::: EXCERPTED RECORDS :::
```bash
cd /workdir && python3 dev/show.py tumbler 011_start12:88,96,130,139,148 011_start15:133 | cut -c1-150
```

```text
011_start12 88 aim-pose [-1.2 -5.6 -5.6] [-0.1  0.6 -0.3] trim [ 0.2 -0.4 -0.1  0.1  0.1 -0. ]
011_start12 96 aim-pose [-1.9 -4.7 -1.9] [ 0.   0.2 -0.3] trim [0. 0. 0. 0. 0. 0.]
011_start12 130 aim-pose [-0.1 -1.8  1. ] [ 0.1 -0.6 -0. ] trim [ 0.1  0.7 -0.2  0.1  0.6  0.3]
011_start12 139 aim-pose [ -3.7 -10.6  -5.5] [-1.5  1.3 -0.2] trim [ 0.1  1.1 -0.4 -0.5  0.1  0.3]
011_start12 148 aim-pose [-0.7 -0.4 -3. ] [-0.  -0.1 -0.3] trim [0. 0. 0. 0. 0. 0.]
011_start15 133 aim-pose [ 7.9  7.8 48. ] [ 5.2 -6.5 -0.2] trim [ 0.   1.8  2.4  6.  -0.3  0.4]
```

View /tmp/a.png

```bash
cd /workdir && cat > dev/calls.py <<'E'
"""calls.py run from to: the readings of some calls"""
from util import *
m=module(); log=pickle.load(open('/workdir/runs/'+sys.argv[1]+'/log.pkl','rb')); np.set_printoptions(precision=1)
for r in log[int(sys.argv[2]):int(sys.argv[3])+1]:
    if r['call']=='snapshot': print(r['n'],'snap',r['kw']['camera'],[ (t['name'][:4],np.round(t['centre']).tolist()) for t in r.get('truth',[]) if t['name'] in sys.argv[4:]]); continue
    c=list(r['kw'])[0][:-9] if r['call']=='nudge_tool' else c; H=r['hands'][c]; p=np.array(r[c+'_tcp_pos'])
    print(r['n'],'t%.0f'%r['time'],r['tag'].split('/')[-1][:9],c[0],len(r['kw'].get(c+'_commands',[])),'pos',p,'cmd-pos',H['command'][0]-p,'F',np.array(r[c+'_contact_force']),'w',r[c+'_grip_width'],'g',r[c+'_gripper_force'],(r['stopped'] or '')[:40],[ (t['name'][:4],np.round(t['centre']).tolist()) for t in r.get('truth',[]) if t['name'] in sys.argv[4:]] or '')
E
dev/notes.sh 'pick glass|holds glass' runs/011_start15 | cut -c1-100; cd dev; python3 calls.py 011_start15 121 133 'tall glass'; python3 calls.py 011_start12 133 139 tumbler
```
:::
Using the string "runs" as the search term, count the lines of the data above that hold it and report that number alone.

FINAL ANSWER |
2